Mereka pun akhirnya mengobrol soal transmigrasi, meski harus bisik-bisik. Bagaimana pun orang lain tak ada yang boleh tahu. Jadi ini hanya rahasia sesama pecahan jiwa.

"Oh, jadi pasanganmu berubah di sini? Ibu benar-benar baru tahu ada yang seperti itu," kata Miri.

"Iya, mungkin ... karena Yang Mulia tidak memenuhi syarat menyeberang? Lagipula kami tidak menikah," kata Apo sembari menunjukkan foto Mile di dalam ponsel. Dia memang sempat menjepret tiga buah dari album foto, karena waktu itu sedang belajar pakai kamera. "Namanya Mile Phakpum. Tampan kan? Aku kaget karena bangun-bangun dia depan mataku."

"Wah ...." kata Miri benar-benar takjub. Dia menatap foto itu sedikit lama, lantas bergantian ke wajah puteranya. "Tunggu, Sayang. Ayahmu kan bekerja sama dengannya. Mereka pasti sedang rapat bersama sekarang."

DEG

"I-Iyakah?" tanya Apo nyaris tak menyangka.

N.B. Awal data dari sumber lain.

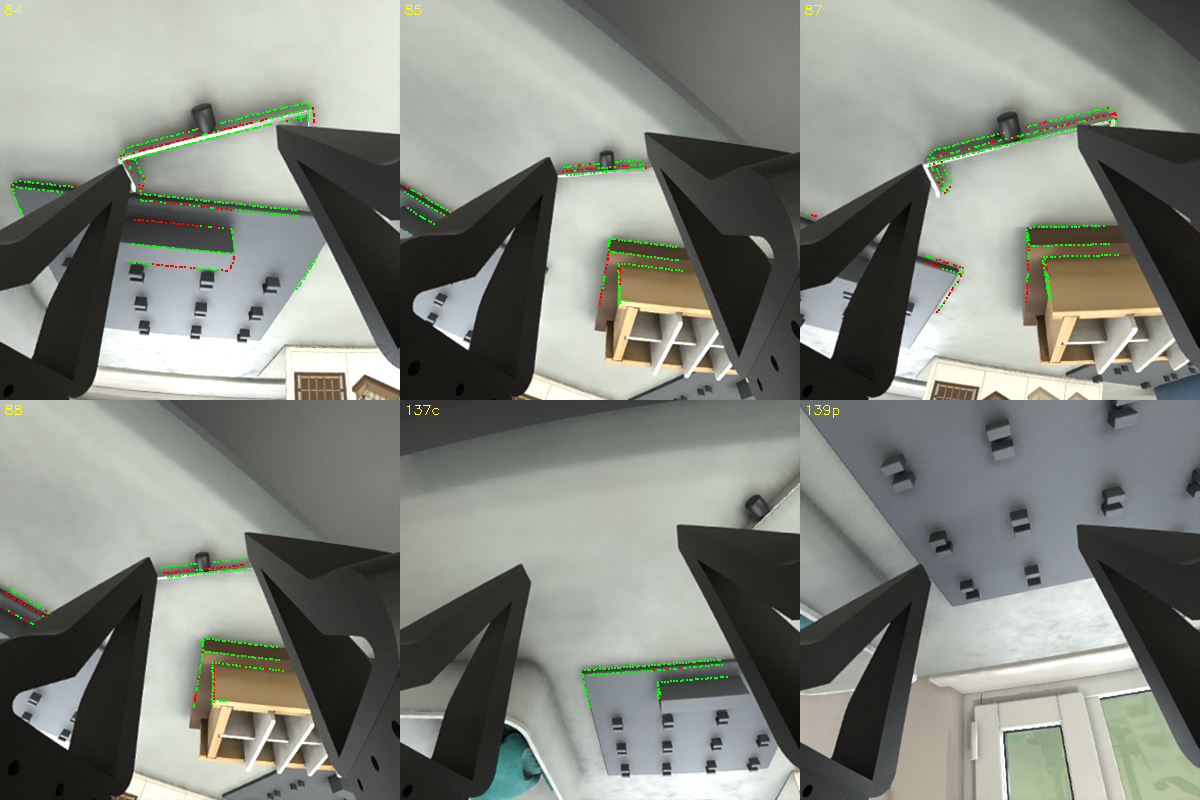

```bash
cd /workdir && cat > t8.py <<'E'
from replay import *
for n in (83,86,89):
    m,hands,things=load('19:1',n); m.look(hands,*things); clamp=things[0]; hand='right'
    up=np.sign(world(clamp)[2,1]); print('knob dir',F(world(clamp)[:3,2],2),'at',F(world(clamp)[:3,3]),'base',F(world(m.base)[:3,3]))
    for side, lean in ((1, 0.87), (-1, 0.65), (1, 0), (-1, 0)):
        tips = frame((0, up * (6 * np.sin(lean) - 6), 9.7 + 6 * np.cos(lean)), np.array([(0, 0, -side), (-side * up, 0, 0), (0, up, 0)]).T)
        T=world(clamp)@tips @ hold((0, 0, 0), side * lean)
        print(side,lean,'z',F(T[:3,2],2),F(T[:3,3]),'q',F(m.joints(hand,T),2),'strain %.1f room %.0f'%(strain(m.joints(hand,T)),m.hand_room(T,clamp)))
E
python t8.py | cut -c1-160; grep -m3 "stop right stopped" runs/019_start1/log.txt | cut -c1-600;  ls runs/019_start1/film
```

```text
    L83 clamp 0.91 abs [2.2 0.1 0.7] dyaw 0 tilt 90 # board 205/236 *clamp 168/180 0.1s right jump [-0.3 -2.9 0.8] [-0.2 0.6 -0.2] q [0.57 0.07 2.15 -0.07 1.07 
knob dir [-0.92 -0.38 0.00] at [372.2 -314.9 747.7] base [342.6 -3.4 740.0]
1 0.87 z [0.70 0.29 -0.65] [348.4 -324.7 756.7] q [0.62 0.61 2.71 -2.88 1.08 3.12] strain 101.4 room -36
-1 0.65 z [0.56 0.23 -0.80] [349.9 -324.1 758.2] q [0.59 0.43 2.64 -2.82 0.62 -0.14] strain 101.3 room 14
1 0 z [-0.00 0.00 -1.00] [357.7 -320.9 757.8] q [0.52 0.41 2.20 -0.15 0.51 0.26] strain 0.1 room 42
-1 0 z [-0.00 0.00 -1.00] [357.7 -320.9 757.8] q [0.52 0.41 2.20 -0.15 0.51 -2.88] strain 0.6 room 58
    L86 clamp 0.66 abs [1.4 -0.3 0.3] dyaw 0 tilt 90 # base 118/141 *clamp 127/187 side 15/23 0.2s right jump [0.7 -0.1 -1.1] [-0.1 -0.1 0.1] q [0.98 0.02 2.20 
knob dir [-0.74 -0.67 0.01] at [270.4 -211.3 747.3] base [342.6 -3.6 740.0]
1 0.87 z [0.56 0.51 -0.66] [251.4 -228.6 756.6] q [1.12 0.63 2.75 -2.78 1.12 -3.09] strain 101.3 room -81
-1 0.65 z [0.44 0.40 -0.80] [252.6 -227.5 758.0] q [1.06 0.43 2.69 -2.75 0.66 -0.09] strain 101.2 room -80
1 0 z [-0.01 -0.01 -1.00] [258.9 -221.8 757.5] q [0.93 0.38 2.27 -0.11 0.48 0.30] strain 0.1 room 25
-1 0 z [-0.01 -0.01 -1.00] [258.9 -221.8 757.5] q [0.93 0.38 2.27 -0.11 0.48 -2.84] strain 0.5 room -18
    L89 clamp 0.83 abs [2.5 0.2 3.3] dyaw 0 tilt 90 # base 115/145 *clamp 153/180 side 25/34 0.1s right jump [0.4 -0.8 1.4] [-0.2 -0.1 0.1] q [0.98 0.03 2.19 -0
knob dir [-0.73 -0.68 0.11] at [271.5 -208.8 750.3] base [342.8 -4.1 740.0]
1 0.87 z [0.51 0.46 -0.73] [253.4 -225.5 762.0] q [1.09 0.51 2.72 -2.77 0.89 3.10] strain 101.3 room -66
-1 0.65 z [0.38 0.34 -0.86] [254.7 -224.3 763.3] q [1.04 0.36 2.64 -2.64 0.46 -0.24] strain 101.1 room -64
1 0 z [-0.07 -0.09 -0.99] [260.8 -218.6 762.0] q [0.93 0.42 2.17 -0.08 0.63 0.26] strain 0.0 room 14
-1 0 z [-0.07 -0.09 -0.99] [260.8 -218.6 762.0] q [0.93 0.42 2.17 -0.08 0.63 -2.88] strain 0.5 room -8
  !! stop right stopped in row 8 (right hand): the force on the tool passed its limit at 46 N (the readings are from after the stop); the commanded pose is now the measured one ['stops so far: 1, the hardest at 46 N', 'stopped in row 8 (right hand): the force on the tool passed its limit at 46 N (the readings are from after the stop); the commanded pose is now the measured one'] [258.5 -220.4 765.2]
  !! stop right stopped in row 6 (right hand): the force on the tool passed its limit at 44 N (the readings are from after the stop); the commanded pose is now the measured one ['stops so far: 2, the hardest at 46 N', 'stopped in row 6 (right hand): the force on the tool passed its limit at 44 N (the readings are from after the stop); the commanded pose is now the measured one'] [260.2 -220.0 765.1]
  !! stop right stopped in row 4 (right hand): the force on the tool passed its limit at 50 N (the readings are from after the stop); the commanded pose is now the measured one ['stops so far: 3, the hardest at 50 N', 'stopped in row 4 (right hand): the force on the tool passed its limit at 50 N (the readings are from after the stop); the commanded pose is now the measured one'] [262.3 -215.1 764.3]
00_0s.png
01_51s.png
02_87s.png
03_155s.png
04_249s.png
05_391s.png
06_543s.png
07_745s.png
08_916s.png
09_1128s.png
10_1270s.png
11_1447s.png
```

"Tentu, mungkin kau saja yang tak tahu Ayah hadir ke kantornya tadi pagi," kata Miri yang memorinya terisi dua pecahan jiwa yang lengkap. Perkataan Miri pun sulit dibantah. Apalagi Apo tidak menemukan kebohongan dalam matanya. "Tapi tenang dulu, oke? Bertemunya lain kali saja. Mending kuberitahu beliau dahulu, jadi biar tidak kaget kalau kita family gathering." Oh, dengarlah. Cara bicara Miri juga agak berubah. Mungkin karena pecahan jiwa lainnya memang pandai bahasa. Jadi tutur katanya fasih sekali. Apo juga menemukan dialek gaul di beberapa bagian kalimat, tapi dia tidak bisa menirunya.

"Baik, Bu. Aku ikut saja apa kata Ibu," kata Apo dengan senyuman lebarnya. "Lagipula harus ada persiapan juga. Bagaimana aku memanggil kalian di depan Mile, begitu juga dia kepada kalian."

"Benar. Jangan lupa alibi setelah kau pulang kembali," kata Miri sembari melirik Jirayu. Sopir Apo itu tampak ketar-ketir. Mungkin juga curiga kenapa istri majikannya menemui wanita asing di jalan.

"Alibi?" tanya Apo sambil menelengkan kepalanya lucu.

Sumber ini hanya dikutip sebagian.